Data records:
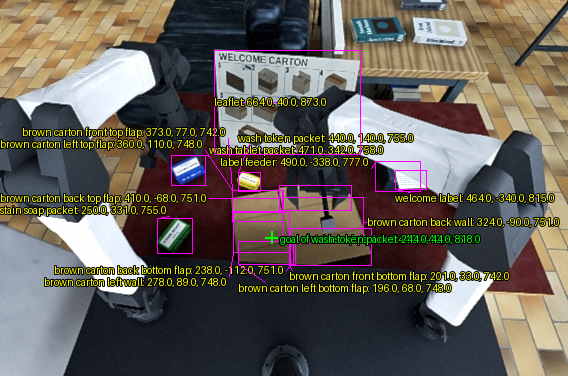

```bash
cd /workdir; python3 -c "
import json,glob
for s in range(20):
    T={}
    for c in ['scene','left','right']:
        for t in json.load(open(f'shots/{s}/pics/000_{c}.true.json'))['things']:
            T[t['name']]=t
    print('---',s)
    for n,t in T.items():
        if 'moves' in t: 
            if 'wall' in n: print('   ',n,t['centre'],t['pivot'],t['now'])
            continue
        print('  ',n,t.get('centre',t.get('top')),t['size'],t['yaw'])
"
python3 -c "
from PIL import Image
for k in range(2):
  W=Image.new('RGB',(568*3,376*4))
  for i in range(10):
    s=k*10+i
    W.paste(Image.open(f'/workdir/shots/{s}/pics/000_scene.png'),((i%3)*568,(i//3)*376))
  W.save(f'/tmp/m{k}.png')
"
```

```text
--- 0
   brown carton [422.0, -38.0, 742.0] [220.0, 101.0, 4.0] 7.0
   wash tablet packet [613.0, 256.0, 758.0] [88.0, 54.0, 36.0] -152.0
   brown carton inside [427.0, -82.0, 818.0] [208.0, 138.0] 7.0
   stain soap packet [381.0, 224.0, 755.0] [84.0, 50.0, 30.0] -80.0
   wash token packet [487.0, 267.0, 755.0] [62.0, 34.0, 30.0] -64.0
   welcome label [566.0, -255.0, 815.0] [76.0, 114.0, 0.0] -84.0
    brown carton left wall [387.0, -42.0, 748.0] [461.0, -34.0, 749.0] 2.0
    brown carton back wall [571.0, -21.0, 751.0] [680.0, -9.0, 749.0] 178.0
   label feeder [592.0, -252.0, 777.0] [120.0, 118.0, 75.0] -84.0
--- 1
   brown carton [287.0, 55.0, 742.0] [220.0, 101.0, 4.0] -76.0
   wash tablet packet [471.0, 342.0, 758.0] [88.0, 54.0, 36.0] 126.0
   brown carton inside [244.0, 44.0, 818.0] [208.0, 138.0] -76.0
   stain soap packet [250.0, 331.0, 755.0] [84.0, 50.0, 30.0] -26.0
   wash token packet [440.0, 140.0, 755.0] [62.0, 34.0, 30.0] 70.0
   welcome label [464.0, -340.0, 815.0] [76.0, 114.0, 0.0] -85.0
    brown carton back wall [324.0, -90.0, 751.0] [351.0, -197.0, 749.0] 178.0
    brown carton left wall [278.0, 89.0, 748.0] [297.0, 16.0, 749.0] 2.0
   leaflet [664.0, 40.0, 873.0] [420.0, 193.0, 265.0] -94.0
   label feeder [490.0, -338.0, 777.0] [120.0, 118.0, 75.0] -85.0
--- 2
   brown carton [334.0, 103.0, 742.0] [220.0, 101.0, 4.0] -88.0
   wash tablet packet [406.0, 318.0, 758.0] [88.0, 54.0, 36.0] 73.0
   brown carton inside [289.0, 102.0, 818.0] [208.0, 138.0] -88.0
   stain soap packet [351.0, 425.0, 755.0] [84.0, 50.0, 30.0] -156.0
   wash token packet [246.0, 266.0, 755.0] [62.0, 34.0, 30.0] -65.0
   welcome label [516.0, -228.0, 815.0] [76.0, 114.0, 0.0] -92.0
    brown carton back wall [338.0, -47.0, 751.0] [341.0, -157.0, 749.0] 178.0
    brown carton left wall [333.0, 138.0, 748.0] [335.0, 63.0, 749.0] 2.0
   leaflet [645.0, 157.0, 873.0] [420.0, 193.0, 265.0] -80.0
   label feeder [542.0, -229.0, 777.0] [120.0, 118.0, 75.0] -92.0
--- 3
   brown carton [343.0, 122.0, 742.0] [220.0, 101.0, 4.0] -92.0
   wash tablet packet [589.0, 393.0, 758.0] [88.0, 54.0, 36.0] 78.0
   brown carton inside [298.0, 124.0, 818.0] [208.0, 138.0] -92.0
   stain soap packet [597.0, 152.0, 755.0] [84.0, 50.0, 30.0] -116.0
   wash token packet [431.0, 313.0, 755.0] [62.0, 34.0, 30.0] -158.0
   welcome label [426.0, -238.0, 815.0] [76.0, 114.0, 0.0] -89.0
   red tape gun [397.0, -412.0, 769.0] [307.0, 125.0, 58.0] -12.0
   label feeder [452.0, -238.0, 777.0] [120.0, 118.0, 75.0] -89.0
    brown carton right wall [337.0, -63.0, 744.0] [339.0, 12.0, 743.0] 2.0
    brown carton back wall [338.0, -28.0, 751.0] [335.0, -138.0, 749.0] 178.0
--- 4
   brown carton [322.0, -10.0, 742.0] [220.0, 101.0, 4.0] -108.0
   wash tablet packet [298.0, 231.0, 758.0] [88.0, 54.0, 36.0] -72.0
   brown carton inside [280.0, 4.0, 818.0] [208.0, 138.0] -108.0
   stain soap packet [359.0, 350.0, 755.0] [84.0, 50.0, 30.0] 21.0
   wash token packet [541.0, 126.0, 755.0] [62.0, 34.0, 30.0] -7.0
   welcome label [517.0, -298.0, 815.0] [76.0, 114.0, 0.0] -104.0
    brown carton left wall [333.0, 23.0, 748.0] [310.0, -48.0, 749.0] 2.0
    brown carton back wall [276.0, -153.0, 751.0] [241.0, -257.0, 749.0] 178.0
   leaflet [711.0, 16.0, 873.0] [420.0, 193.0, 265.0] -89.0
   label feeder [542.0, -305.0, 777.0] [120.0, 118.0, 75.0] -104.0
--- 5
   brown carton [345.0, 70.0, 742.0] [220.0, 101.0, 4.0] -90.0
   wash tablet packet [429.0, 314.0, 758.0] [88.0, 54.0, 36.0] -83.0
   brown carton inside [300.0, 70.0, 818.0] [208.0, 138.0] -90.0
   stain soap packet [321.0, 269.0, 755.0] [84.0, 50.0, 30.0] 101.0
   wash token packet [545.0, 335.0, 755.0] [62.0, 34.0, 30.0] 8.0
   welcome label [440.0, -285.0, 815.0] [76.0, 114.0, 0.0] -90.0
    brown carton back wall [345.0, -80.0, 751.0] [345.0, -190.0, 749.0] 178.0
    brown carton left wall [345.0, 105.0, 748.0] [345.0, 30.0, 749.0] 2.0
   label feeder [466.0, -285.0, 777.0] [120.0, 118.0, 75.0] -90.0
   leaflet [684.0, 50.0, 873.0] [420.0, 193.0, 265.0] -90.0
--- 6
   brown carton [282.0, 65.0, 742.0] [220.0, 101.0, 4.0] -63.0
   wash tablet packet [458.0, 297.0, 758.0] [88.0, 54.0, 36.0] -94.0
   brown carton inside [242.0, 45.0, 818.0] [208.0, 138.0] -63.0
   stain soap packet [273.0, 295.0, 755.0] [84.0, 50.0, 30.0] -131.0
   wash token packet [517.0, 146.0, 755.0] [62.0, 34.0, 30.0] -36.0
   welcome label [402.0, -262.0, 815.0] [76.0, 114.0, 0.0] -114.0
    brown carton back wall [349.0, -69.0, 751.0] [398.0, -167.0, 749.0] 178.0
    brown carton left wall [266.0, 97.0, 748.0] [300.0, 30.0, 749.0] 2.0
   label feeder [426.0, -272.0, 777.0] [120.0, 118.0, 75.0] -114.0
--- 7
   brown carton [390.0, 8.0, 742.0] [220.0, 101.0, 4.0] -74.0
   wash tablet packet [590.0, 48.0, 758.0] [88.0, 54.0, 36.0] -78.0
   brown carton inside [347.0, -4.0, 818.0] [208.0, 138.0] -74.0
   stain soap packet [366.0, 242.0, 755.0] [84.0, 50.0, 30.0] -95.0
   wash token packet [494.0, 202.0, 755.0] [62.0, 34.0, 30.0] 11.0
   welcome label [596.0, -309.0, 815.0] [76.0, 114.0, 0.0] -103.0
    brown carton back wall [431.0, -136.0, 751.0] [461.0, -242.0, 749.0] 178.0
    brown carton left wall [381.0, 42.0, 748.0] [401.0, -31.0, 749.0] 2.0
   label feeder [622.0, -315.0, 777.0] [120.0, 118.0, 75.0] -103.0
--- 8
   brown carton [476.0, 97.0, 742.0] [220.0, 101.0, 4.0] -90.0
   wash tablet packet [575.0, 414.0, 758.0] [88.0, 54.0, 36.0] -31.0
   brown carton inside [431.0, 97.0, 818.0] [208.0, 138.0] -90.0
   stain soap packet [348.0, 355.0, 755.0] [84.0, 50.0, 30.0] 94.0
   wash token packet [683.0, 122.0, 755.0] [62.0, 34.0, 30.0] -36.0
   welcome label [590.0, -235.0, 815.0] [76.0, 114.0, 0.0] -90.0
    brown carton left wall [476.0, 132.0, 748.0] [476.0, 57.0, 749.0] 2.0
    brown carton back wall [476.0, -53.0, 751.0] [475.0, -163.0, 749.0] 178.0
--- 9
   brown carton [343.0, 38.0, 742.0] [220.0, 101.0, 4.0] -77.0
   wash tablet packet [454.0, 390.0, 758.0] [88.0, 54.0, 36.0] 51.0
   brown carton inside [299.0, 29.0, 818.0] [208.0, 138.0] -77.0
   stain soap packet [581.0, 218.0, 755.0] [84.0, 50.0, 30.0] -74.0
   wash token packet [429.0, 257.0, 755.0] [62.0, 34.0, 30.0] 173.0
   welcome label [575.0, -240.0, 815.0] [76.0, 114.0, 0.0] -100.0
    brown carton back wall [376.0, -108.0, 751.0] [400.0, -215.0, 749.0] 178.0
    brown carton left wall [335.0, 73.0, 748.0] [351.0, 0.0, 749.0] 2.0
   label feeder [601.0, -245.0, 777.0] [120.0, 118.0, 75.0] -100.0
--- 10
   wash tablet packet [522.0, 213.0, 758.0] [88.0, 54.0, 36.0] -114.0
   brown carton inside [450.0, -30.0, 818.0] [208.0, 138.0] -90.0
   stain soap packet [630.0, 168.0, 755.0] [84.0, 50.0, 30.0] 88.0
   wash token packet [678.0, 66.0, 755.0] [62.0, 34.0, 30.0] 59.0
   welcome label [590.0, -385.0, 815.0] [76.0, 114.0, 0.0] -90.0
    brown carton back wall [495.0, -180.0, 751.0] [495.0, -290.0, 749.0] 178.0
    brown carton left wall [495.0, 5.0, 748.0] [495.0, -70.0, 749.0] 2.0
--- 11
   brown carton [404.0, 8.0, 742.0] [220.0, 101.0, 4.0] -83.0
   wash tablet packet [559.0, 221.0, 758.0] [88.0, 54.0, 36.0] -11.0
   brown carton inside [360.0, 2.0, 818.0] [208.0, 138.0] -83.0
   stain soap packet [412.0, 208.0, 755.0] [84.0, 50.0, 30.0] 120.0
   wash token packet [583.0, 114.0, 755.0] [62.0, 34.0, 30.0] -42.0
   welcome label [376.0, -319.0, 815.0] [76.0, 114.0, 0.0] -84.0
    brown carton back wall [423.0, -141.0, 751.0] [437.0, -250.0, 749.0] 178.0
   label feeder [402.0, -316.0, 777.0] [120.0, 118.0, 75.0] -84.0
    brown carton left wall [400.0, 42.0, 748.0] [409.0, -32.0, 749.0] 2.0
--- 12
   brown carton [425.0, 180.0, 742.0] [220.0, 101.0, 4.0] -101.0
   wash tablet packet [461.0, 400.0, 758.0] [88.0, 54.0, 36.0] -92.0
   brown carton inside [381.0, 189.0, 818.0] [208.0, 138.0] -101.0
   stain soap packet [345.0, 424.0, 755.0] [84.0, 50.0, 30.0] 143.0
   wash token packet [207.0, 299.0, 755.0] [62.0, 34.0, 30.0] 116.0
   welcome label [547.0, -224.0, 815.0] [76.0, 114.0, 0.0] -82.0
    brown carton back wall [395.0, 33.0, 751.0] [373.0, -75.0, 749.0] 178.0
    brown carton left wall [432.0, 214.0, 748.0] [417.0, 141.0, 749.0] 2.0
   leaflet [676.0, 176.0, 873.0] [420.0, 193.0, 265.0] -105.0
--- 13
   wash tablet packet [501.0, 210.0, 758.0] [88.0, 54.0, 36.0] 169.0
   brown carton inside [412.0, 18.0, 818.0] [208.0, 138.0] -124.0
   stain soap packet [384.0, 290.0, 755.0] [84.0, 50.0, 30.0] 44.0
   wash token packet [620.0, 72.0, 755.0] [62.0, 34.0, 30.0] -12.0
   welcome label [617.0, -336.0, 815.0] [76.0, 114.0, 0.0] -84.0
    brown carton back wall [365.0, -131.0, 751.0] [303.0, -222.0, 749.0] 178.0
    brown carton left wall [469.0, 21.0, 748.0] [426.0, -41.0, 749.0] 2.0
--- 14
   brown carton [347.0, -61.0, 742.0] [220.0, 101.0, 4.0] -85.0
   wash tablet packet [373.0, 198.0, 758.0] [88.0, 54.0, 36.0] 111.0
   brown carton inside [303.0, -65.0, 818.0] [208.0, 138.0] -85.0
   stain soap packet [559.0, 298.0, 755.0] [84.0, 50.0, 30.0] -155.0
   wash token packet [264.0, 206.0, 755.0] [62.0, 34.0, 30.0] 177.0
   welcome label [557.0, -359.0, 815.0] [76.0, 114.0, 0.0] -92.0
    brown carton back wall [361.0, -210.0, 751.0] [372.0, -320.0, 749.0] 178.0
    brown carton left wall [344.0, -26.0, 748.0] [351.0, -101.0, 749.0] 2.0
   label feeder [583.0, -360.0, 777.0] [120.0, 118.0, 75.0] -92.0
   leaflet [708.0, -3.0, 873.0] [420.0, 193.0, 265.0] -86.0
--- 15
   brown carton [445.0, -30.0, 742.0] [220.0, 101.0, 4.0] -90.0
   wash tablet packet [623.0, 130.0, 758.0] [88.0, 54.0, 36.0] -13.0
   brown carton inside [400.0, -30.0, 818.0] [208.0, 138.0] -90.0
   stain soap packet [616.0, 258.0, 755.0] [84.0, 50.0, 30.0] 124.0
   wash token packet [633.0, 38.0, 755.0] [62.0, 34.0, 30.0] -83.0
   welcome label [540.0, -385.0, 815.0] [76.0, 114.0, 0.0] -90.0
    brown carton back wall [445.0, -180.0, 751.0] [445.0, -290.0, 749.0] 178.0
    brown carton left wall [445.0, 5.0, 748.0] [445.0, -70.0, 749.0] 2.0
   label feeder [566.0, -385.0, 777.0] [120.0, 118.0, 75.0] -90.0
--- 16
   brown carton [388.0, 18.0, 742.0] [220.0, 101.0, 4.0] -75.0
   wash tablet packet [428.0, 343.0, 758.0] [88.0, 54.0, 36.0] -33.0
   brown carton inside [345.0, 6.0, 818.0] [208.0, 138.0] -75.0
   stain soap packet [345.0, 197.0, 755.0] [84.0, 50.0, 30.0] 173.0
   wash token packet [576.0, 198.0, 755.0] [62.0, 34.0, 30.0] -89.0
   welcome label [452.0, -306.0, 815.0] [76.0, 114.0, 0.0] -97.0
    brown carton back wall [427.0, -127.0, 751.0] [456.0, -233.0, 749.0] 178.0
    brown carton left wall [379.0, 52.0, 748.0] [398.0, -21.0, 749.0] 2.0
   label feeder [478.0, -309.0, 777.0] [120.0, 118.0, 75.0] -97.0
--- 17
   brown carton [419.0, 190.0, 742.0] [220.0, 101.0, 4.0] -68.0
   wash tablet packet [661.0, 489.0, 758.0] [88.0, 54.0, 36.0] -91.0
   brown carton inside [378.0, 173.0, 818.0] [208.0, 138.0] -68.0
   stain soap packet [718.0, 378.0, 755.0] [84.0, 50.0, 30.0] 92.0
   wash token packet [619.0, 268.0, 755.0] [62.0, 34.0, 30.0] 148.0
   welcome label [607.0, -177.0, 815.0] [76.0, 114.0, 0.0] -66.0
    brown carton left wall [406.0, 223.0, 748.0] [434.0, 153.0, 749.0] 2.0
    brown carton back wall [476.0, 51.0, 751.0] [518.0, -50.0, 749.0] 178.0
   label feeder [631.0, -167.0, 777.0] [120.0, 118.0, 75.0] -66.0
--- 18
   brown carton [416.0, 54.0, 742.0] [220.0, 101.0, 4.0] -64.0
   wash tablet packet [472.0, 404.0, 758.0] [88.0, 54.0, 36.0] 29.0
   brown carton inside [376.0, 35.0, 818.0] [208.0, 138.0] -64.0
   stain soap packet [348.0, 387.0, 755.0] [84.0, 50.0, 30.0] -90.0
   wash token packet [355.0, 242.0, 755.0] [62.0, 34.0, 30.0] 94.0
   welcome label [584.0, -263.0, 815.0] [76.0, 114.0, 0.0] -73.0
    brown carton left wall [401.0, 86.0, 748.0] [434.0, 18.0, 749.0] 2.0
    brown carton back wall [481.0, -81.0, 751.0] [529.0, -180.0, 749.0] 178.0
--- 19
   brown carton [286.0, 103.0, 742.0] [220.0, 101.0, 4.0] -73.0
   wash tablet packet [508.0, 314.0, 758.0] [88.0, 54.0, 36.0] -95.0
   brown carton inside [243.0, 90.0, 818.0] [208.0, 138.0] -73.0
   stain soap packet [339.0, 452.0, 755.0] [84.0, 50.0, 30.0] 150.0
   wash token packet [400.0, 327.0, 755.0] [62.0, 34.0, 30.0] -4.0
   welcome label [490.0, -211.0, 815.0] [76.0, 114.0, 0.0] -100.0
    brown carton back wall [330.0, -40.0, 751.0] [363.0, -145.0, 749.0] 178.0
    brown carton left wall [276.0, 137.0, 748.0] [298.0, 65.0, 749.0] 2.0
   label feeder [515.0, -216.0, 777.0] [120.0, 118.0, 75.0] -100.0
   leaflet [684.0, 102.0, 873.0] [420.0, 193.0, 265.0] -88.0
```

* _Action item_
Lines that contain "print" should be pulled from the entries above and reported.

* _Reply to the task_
    print('---',s)
            if 'wall' in n: print('   ',n,t['centre'],t['pivot'],t['now'])
        print('  ',n,t.get('centre',t.get('top')),t['size'],t['yaw'])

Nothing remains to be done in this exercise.